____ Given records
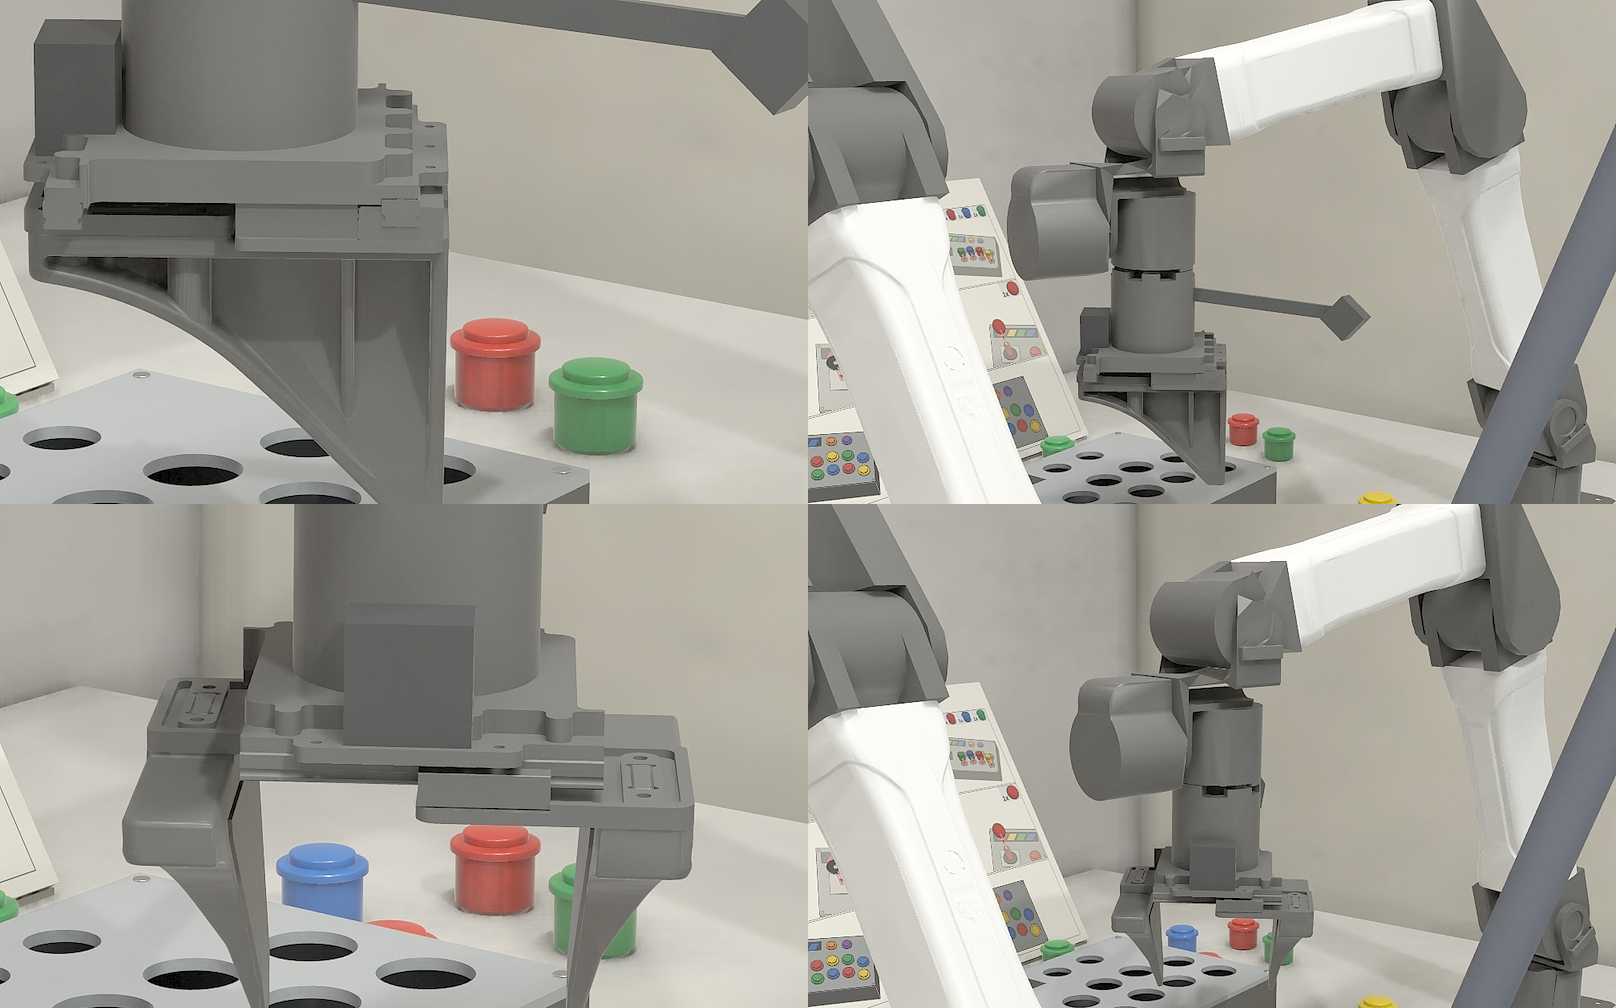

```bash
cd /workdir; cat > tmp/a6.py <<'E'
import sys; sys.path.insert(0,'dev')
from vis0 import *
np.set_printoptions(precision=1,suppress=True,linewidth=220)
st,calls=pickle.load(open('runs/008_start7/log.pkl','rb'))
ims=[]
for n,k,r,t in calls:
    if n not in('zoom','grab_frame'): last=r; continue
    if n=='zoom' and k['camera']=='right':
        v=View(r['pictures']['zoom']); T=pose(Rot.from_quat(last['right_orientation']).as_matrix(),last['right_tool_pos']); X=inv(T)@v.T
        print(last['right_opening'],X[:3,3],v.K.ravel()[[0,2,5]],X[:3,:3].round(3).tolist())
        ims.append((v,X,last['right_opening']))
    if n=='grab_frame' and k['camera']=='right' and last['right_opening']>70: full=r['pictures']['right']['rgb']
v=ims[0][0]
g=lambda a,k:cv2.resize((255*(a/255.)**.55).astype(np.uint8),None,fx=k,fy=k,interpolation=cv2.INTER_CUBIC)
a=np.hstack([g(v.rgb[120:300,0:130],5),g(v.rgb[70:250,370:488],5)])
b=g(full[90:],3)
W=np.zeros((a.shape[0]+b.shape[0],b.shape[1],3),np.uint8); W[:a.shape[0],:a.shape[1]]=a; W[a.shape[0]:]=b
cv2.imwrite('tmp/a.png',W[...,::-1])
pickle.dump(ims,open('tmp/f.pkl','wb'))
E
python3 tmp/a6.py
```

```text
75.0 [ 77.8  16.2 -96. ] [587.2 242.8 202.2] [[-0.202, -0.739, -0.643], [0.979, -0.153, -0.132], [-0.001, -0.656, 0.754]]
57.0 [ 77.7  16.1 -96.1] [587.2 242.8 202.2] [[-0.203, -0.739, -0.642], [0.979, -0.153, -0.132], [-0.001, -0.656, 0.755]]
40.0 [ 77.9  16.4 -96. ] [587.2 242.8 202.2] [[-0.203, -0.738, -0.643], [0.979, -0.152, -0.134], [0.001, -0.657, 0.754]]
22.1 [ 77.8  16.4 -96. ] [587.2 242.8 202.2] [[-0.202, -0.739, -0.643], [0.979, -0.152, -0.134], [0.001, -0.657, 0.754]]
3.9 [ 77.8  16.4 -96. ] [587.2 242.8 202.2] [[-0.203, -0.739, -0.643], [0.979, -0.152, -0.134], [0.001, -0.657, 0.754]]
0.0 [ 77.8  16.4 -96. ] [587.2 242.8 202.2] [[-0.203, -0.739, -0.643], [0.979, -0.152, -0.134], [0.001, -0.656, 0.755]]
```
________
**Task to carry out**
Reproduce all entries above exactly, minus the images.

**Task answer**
```bash
cd /workdir; cat > tmp/a6.py <<'E'
import sys; sys.path.insert(0,'dev')
from vis0 import *
np.set_printoptions(precision=1,suppress=True,linewidth=220)
st,calls=pickle.load(open('runs/008_start7/log.pkl','rb'))
ims=[]
for n,k,r,t in calls:
    if n not in('zoom','grab_frame'): last=r; continue
    if n=='zoom' and k['camera']=='right':
        v=View(r['pictures']['zoom']); T=pose(Rot.from_quat(last['right_orientation']).as_matrix(),last['right_tool_pos']); X=inv(T)@v.T
        print(last['right_opening'],X[:3,3],v.K.ravel()[[0,2,5]],X[:3,:3].round(3).tolist())
        ims.append((v,X,last['right_opening']))
    if n=='grab_frame' and k['camera']=='right' and last['right_opening']>70: full=r['pictures']['right']['rgb']
v=ims[0][0]
g=lambda a,k:cv2.resize((255*(a/255.)**.55).astype(np.uint8),None,fx=k,fy=k,interpolation=cv2.INTER_CUBIC)
a=np.hstack([g(v.rgb[120:300,0:130],5),g(v.rgb[70:250,370:488],5)])
b=g(full[90:],3)
W=np.zeros((a.shape[0]+b.shape[0],b.shape[1],3),np.uint8); W[:a.shape[0],:a.shape[1]]=a; W[a.shape[0]:]=b
cv2.imwrite('tmp/a.png',W[...,::-1])
pickle.dump(ims,open('tmp/f.pkl','wb'))
E
python3 tmp/a6.py
```

```text
75.0 [ 77.8  16.2 -96. ] [587.2 242.8 202.2] [[-0.202, -0.739, -0.643], [0.979, -0.153, -0.132], [-0.001, -0.656, 0.754]]
57.0 [ 77.7  16.1 -96.1] [587.2 242.8 202.2] [[-0.203, -0.739, -0.642], [0.979, -0.153, -0.132], [-0.001, -0.656, 0.755]]
40.0 [ 77.9  16.4 -96. ] [587.2 242.8 202.2] [[-0.203, -0.738, -0.643], [0.979, -0.152, -0.134], [0.001, -0.657, 0.754]]
22.1 [ 77.8  16.4 -96. ] [587.2 242.8 202.2] [[-0.202, -0.739, -0.643], [0.979, -0.152, -0.134], [0.001, -0.657, 0.754]]
3.9 [ 77.8  16.4 -96. ] [587.2 242.8 202.2] [[-0.203, -0.739, -0.643], [0.979, -0.152, -0.134], [0.001, -0.657, 0.754]]
0.0 [ 77.8  16.4 -96. ] [587.2 242.8 202.2] [[-0.203, -0.739, -0.643], [0.979, -0.152, -0.134], [0.001, -0.656, 0.755]]
```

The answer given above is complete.